Other industry panelists agreed. “It’s not the money,” Merck SVP-Global Regulatory Affairs and Clinical Safety Sandra Milligan said. “It’s the balance.”

 

Having industry fully fund reviews would only fuel the perception of conflicts of interest, she said. “It would certainly be a stronger lightening rod I think for public opinion if it was 100% funded by us. I don’t think we could do anything right at that point.”

 

But don’t look for the Trump Administration to drop the idea – and, for that matter, don’t assume that it won’t happen no matter who is running the negotiations for the next user fee reauthorization in 2022.

 

Office of Management & Budget Associate Director for Health Programs Joe Grogan made clear during his remarks at the Biopharma Congress that Trump isn’t likely to drop the idea, describing it as an example of the President’s willingness to take on “sacred cows.” (See sidebar.)

 

Grogan described the goal as driven by budgetary necessity. “We’re out of money. We’re spending a ton of money that we don’t have every year,” he said. “We have to look to places maybe that we don’t want to, to find money.” The President “wanted to spark a debate about should premarket review be funded by industry completely,” Grogan said. “It wasn’t all the safety functions and it wasn’t the entire agency.
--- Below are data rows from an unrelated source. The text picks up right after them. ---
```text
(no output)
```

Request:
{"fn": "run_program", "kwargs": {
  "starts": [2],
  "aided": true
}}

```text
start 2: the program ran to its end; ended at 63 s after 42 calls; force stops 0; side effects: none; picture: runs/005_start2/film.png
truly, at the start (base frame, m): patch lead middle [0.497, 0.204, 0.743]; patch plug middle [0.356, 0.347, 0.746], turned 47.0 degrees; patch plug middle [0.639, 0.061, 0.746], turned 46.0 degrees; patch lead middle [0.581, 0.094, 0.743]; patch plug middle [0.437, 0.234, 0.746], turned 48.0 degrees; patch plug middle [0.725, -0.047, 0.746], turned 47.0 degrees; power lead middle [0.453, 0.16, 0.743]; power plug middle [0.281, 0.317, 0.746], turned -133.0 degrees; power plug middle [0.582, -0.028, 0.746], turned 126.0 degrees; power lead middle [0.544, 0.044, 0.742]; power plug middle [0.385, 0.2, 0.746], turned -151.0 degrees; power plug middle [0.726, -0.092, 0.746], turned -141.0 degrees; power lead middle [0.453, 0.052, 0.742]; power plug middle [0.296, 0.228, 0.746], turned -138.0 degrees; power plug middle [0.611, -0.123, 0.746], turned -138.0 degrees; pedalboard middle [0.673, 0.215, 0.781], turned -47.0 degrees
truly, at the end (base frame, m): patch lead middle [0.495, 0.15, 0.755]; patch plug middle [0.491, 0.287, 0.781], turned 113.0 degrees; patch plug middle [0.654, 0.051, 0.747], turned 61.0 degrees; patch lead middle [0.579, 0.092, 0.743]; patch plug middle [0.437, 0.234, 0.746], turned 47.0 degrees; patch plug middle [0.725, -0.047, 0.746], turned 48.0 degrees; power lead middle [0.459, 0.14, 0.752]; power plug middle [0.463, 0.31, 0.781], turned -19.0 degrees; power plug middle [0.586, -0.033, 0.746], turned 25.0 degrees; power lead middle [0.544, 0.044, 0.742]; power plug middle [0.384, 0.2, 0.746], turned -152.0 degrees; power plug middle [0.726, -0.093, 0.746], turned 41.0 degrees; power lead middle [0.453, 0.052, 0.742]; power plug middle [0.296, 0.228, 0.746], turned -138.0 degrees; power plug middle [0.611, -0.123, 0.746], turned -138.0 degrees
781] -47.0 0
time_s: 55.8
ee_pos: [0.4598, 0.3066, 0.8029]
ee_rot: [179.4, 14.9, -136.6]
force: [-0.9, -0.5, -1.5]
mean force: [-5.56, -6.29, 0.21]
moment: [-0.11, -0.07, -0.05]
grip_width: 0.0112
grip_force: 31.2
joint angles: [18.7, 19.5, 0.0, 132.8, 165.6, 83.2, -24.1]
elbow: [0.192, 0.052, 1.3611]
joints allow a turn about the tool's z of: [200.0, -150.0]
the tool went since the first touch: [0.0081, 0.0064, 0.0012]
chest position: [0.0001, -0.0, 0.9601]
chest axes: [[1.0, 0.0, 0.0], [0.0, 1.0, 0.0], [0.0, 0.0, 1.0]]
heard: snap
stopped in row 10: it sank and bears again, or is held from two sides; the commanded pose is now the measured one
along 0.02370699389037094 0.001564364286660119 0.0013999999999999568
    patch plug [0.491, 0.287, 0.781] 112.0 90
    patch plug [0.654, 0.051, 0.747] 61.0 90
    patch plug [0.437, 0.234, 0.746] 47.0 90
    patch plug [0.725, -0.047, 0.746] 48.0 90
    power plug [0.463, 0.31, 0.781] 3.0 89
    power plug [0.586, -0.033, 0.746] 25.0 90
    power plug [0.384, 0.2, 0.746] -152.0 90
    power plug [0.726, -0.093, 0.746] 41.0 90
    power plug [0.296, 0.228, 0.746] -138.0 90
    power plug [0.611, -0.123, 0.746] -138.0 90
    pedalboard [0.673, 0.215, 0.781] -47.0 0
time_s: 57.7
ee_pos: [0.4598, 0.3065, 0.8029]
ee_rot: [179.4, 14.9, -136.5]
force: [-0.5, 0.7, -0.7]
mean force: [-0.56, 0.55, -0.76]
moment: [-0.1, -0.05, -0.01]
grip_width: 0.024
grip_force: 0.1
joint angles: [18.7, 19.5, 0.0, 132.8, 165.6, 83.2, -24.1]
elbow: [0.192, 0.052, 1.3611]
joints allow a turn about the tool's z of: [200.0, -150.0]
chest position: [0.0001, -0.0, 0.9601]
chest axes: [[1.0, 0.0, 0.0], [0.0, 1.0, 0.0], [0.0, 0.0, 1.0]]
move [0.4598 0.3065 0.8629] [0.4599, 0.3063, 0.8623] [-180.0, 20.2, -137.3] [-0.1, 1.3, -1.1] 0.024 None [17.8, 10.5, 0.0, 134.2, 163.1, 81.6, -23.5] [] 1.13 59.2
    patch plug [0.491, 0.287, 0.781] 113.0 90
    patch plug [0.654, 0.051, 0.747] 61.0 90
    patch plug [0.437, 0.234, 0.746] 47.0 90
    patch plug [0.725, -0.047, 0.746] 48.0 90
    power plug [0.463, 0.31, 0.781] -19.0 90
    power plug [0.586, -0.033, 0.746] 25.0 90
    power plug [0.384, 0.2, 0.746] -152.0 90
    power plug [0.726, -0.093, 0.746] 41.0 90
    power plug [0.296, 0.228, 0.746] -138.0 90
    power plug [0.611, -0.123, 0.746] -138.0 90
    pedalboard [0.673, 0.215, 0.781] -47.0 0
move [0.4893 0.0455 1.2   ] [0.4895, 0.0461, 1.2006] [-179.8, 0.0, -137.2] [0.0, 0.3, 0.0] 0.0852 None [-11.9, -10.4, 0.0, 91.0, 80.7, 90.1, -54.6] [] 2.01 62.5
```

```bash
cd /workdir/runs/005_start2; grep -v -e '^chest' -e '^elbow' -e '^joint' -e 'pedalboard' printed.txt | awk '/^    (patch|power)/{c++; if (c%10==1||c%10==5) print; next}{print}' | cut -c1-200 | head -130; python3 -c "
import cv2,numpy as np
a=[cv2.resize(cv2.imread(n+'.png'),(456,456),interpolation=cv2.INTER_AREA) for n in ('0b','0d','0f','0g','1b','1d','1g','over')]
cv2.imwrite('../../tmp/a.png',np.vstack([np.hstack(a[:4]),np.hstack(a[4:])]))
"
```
It was this particular function of it.

 

Moreover, Grogan argued, the trend in user fees makes it all but inevitable that industry will end up paying the full cost of reviews. “Look at the trend line. We’re at like 72% now,” he said. “I guarantee it goes up and four and a half years from now we’ll be above where we are now. I think it’s a debate we should have about the level of taxpayer support for the review process.”

 

Grogan made clear that the White House is happy with the user fee reauthorization as it stands. “Congress made a decision to pass a clean PDUFA. I think it’s a great PDUFA package, probably the best one I’ve ever seen, and industry and FDA should be congratulated on it.” That said, “I do think we need to talk about the level of industry support for FDA.”